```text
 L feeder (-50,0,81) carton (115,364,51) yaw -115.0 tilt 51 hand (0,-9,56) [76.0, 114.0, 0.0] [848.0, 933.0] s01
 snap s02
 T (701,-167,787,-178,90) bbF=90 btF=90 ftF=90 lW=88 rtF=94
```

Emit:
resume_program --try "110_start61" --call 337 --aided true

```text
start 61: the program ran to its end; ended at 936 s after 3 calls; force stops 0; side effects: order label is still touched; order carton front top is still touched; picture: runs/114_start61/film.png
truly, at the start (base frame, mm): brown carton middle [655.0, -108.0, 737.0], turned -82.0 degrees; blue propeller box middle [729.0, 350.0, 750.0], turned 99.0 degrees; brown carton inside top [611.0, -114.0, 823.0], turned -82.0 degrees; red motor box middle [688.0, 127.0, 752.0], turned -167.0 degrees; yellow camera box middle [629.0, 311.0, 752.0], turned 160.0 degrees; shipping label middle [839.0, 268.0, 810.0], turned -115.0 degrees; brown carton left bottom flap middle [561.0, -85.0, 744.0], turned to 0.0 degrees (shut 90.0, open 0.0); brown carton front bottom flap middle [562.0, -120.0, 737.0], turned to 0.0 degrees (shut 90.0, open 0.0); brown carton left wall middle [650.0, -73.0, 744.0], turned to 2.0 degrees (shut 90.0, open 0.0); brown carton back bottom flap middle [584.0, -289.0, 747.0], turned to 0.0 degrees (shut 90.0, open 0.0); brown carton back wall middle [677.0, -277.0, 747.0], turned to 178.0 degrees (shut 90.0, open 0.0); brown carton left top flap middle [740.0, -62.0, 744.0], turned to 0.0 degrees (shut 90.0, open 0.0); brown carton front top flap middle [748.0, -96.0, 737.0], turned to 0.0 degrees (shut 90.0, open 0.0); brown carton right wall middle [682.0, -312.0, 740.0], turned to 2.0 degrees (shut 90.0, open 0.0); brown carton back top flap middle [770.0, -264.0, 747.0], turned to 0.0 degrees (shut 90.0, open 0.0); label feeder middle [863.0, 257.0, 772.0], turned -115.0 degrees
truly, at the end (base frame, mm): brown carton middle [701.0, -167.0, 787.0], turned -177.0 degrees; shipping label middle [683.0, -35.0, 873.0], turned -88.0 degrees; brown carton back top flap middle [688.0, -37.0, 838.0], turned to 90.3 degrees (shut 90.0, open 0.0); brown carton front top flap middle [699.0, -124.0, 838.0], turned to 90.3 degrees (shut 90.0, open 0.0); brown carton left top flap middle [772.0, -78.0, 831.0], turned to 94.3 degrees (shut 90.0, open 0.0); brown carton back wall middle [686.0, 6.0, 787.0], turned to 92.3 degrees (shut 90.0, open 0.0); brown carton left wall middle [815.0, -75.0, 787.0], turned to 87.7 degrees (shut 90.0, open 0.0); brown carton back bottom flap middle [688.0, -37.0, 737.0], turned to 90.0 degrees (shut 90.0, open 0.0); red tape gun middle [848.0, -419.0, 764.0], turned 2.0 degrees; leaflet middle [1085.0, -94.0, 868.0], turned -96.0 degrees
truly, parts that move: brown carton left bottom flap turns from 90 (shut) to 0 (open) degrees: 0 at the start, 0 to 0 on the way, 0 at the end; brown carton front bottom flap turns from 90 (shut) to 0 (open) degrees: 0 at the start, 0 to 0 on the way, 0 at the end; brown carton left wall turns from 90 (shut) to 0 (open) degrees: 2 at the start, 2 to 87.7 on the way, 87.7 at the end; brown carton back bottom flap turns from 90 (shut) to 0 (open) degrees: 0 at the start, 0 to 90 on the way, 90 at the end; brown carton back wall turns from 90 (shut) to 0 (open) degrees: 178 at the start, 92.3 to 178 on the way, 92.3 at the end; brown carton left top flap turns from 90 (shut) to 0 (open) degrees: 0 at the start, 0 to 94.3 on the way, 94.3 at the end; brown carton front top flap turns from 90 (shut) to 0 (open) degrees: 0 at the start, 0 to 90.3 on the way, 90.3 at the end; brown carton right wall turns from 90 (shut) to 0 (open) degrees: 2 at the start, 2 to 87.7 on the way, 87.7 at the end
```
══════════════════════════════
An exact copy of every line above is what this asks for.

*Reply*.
```text
 L feeder (-50,0,81) carton (115,364,51) yaw -115.0 tilt 51 hand (0,-9,56) [76.0, 114.0, 0.0] [848.0, 933.0] s01
 snap s02
 T (701,-167,787,-178,90) bbF=90 btF=90 ftF=90 lW=88 rtF=94
```

Emit:
resume_program --try "110_start61" --call 337 --aided true

```text
start 61: the program ran to its end; ended at 936 s after 3 calls; force stops 0; side effects: order label is still touched; order carton front top is still touched; picture: runs/114_start61/film.png
truly, at the start (base frame, mm): brown carton middle [655.0, -108.0, 737.0], turned -82.0 degrees; blue propeller box middle [729.0, 350.0, 750.0], turned 99.0 degrees; brown carton inside top [611.0, -114.0, 823.0], turned -82.0 degrees; red motor box middle [688.0, 127.0, 752.0], turned -167.0 degrees; yellow camera box middle [629.0, 311.0, 752.0], turned 160.0 degrees; shipping label middle [839.0, 268.0, 810.0], turned -115.0 degrees; brown carton left bottom flap middle [561.0, -85.0, 744.0], turned to 0.0 degrees (shut 90.0, open 0.0); brown carton front bottom flap middle [562.0, -120.0, 737.0], turned to 0.0 degrees (shut 90.0, open 0.0); brown carton left wall middle [650.0, -73.0, 744.0], turned to 2.0 degrees (shut 90.0, open 0.0); brown carton back bottom flap middle [584.0, -289.0, 747.0], turned to 0.0 degrees (shut 90.0, open 0.0); brown carton back wall middle [677.0, -277.0, 747.0], turned to 178.0 degrees (shut 90.0, open 0.0); brown carton left top flap middle [740.0, -62.0, 744.0], turned to 0.0 degrees (shut 90.0, open 0.0); brown carton front top flap middle [748.0, -96.0, 737.0], turned to 0.0 degrees (shut 90.0, open 0.0); brown carton right wall middle [682.0, -312.0, 740.0], turned to 2.0 degrees (shut 90.0, open 0.0); brown carton back top flap middle [770.0, -264.0, 747.0], turned to 0.0 degrees (shut 90.0, open 0.0); label feeder middle [863.0, 257.0, 772.0], turned -115.0 degrees
truly, at the end (base frame, mm): brown carton middle [701.0, -167.0, 787.0], turned -177.0 degrees; shipping label middle [683.0, -35.0, 873.0], turned -88.0 degrees; brown carton back top flap middle [688.0, -37.0, 838.0], turned to 90.3 degrees (shut 90.0, open 0.0); brown carton front top flap middle [699.0, -124.0, 838.0], turned to 90.3 degrees (shut 90.0, open 0.0); brown carton left top flap middle [772.0, -78.0, 831.0], turned to 94.3 degrees (shut 90.0, open 0.0); brown carton back wall middle [686.0, 6.0, 787.0], turned to 92.3 degrees (shut 90.0, open 0.0); brown carton left wall middle [815.0, -75.0, 787.0], turned to 87.7 degrees (shut 90.0, open 0.0); brown carton back bottom flap middle [688.0, -37.0, 737.0], turned to 90.0 degrees (shut 90.0, open 0.0); red tape gun middle [848.0, -419.0, 764.0], turned 2.0 degrees; leaflet middle [1085.0, -94.0, 868.0], turned -96.0 degrees
truly, parts that move: brown carton left bottom flap turns from 90 (shut) to 0 (open) degrees: 0 at the start, 0 to 0 on the way, 0 at the end; brown carton front bottom flap turns from 90 (shut) to 0 (open) degrees: 0 at the start, 0 to 0 on the way, 0 at the end; brown carton left wall turns from 90 (shut) to 0 (open) degrees: 2 at the start, 2 to 87.7 on the way, 87.7 at the end; brown carton back bottom flap turns from 90 (shut) to 0 (open) degrees: 0 at the start, 0 to 90 on the way, 90 at the end; brown carton back wall turns from 90 (shut) to 0 (open) degrees: 178 at the start, 92.3 to 178 on the way, 92.3 at the end; brown carton left top flap turns from 90 (shut) to 0 (open) degrees: 0 at the start, 0 to 94.3 on the way, 94.3 at the end; brown carton front top flap turns from 90 (shut) to 0 (open) degrees: 0 at the start, 0 to 90.3 on the way, 90.3 at the end; brown carton right wall turns from 90 (shut) to 0 (open) degrees: 2 at the start, 2 to 87.7 on the way, 87.7 at the end
```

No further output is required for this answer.